The Chandrasekhar Limit-Boaz Aharonovitch 22.12.2011 - 27.01.2012
December 22, 2012
Over the past decade, Boaz Aharonovitch has been engaged in an examination of the limits of the photographic medium, its conventions of display, and its status as an object. His works stretch the limits of photographic time, place, and perspective through the use of a rich range of materials, including his own photographs and a wide variety of photographic "ready-mades." Aharonovitch's work process, which involves processing, manipulating, and laboriously combining anywhere between dozens and hundreds of images into a single composition, is equal in importance to the final result. His photographs constitute compilations of dark and disturbing images of suicide-bombing sites, scorched forests, tangles of thorns, or thick clouds rising in the aftermath of explosions. Alternately, they feature images of flowers or exploding stars, whose stunning, exaggeratingly colorful appearance blinds the eye. Taken together, these themes represent Aharonovitch's interest in the extreme poles of creation and destruction, life and death, pleasure and danger. In both cases, disparate images are unified into a single image that encompasses numerous photographic angles, places, and points in time, transforming each individual composition into a distilled essence of destruction or temptation.

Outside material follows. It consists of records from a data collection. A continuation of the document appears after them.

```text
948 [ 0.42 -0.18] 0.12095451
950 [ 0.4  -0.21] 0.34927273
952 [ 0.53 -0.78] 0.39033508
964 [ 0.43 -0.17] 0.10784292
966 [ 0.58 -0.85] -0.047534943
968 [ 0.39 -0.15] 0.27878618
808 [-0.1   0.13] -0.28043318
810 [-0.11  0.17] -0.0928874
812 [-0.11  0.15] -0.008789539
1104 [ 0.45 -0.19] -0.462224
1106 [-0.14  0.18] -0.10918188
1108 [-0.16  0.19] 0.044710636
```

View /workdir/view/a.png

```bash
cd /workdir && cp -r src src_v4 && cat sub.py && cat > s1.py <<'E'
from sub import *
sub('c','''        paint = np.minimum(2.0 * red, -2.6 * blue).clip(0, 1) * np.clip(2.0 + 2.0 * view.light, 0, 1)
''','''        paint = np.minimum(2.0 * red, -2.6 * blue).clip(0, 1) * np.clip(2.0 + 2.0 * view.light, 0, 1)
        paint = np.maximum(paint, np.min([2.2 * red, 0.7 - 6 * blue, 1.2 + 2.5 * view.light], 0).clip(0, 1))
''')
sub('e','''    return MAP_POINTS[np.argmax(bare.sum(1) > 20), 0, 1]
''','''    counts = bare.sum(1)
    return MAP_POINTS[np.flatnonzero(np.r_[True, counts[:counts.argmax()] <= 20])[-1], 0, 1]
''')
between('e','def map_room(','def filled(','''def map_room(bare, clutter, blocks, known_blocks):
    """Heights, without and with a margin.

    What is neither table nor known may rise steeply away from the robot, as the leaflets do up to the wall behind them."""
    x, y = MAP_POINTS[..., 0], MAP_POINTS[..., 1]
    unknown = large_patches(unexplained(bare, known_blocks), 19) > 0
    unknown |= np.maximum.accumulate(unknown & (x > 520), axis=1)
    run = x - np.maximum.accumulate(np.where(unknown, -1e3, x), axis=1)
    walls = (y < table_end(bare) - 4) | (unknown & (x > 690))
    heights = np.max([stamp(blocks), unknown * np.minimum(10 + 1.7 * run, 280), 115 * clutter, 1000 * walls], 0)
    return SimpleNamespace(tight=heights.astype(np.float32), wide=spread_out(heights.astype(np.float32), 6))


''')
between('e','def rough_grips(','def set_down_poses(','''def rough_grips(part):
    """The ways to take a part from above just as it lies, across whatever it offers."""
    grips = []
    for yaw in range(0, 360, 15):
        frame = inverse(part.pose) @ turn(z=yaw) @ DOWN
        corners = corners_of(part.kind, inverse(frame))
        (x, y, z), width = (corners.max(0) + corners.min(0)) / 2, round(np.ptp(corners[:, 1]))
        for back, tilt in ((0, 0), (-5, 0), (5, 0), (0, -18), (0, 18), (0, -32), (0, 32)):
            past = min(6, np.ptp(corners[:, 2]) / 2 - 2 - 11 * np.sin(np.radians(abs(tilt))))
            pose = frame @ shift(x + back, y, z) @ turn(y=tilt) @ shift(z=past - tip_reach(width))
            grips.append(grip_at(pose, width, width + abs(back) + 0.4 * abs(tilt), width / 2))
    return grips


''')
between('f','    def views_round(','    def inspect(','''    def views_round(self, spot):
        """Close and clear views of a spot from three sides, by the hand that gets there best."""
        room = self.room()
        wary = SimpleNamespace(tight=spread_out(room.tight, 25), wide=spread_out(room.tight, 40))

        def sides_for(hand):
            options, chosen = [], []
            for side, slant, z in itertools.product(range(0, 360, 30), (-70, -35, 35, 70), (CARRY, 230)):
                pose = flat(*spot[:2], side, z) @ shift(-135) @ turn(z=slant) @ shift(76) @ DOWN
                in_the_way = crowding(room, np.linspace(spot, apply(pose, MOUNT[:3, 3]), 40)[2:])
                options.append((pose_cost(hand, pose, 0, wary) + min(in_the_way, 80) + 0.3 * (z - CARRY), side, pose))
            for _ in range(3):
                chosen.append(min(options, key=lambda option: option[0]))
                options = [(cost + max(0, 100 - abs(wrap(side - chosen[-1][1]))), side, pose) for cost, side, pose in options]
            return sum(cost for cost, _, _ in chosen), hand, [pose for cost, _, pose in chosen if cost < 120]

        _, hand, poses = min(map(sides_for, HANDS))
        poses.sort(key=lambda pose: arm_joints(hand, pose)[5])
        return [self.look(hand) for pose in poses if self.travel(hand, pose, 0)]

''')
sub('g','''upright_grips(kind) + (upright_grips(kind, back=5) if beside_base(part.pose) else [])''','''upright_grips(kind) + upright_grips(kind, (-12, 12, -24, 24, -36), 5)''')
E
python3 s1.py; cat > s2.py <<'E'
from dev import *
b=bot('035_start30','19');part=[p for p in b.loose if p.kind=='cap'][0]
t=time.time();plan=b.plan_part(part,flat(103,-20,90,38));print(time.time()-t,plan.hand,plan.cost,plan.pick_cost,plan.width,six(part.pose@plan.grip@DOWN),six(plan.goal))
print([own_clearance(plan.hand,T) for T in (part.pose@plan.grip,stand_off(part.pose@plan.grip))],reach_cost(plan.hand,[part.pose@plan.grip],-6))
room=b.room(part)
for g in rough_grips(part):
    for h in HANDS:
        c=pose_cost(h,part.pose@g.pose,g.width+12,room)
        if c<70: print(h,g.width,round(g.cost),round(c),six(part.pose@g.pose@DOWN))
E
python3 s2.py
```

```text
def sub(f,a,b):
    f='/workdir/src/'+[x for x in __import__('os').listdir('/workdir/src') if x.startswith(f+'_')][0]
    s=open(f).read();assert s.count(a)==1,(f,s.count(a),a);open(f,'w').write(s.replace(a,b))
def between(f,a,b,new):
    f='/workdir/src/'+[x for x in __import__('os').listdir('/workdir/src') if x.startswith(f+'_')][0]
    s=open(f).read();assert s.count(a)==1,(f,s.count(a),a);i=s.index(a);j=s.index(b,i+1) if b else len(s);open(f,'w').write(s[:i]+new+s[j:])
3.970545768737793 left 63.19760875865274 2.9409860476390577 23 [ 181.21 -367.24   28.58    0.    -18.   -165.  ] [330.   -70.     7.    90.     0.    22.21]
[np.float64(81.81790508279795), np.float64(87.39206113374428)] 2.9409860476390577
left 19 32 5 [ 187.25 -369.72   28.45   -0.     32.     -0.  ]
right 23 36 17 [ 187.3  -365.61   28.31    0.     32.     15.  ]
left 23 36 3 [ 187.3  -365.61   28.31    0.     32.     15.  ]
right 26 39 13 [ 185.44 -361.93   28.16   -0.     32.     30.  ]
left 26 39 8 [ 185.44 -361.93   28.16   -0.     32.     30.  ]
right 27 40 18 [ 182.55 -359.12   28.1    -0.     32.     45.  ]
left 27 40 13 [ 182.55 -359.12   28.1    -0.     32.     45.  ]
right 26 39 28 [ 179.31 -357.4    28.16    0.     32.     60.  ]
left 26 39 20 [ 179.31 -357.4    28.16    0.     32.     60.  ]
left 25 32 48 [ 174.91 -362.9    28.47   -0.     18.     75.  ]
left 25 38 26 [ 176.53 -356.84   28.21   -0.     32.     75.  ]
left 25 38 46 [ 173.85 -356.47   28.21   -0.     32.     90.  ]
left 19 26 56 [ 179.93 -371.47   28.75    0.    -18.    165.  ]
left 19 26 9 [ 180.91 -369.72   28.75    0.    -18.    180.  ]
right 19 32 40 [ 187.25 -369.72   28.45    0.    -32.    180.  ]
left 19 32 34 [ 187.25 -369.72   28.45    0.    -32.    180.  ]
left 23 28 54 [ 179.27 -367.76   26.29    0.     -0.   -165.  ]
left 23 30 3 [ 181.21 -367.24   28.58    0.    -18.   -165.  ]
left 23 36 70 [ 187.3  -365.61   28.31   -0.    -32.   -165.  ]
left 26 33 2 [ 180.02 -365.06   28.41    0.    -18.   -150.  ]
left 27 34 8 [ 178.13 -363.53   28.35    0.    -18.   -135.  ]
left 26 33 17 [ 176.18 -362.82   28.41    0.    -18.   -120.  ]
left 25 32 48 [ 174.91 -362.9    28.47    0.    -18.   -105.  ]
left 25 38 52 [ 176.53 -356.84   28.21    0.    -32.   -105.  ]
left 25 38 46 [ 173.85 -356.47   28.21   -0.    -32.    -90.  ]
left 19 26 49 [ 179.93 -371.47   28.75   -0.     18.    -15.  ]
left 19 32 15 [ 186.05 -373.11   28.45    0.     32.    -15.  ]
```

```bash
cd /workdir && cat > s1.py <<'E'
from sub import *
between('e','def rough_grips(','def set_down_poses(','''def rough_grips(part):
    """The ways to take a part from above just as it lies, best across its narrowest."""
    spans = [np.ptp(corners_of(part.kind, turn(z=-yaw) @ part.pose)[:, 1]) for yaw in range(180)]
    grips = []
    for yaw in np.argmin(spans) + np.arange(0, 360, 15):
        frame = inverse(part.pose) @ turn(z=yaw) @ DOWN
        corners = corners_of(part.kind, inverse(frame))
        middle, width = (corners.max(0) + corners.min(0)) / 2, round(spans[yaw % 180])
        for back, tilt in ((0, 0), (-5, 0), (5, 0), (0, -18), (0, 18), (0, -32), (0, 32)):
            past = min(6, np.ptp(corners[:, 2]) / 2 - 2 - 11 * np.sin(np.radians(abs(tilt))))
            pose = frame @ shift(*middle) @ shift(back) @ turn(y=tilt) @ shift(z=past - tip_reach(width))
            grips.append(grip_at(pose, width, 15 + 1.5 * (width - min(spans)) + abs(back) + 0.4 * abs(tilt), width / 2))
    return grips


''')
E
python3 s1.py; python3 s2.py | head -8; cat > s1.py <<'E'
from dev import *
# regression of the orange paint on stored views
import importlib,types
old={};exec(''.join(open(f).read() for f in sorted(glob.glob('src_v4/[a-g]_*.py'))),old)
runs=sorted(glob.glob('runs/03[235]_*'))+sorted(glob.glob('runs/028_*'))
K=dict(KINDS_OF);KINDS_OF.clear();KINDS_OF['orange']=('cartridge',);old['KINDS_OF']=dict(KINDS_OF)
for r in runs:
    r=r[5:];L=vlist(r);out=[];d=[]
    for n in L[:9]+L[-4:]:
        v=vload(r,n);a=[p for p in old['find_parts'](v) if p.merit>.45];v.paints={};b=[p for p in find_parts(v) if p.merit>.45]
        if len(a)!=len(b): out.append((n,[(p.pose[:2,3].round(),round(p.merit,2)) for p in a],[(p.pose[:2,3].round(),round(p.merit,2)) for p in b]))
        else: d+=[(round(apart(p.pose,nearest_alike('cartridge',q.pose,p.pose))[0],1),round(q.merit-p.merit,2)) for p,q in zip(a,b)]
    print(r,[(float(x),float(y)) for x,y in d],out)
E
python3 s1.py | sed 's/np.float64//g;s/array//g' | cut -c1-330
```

Political, local and historical resonances are repeatedly revealed within Aharonovitch's layered photographic compositions, where they are fused with personal emotional concerns. So, for instance, his images of plants, most of which are black-and-white photographs of thick, dark tangles of vegetation, serve as a charged local plant guide, a labyrinthine thicket that has both emotions and political connotations. The image of the scorched forest, which appears especially pertinent in an Israeli context a year after the massive fire that ravaged the Carmel Mountains, is composed of several sites devastated by fire, and seems to contain the memory of every forest that ever went up in flames; the image of the cypress treetops becomes a representation of all cypresses – a tree associated, in a local context, with bereavement and death, yet also with pastoral, rural landscapes; the thick, impenetrable forest of pine trees makes reference to the Jewish National Fund's forestation projects, while the work Eden (2008) seems to assimilate and digest these specific images in a futile attempt to contain all existing images of vegetation.
22.12.2011 - 27.01.2012
The new works featured in the exhibition The Chandrasekhar Limit continue to expand both temporal and spatial limits, and produce fictional landscapes that appear at once apocalyptic and fantastic, and which bring together images from a range of different sources. The work The Chandrasekhar Limit (2011) is composed of existing aerial photographs of famous tourist sites and danger zones worldwide, which come together to constitute a photograph that initially appears to document an existing place. Fragments of aerial photographs of the Egyptian pyramids, the Forbidden City in Beijing, a Parisian boulevard, the Pentagon in Washington, D.C., and the nuclear reactor in Iran are intertwined as if the entire world, including its extreme poles, were attempting to fit into a single photographic frame. The work Dark Matter (2011) is similarly based on satellite and other photographs taken using advanced technologies. These images capture the Supernova phenomenon – the explosion and collapse of stars, which marks the end of their life cycle. The light hitting the fragments of such explosions creates a brilliant chromatic aura, fusing sublime beauty with violence and destruction. The choice of the title Dark Matter was inspired by the world of astrophysics, in which this term relates to matter that cannot be directly observed since it does not absorb or emit electromagnetic radiation, and whose existence may thus only be implicitly deduced. This term underscores the tension in Aharonovitch's works between knowledge and ignorance, between what may be defined and what eludes definition, and between a seemingly calm surface and the invisible dramas taking place below it. The work The Promised Land (2011) is similarly composed of aerial photographs, which Aharonovitch himself took during flights over Israel. Here too, the result is a deceptive landscape that may be read as a primeval, biblical mountain range or a futuristic, apocalyptic landscape – suspended, once again, between the pastoral and the threatening. The intentional temporal disorientation produced by these works is also related to the appearance of the photographic object: black-and-white images whose granular quality is reminiscent of early photographs, surrounded by shiny new Perspex frames.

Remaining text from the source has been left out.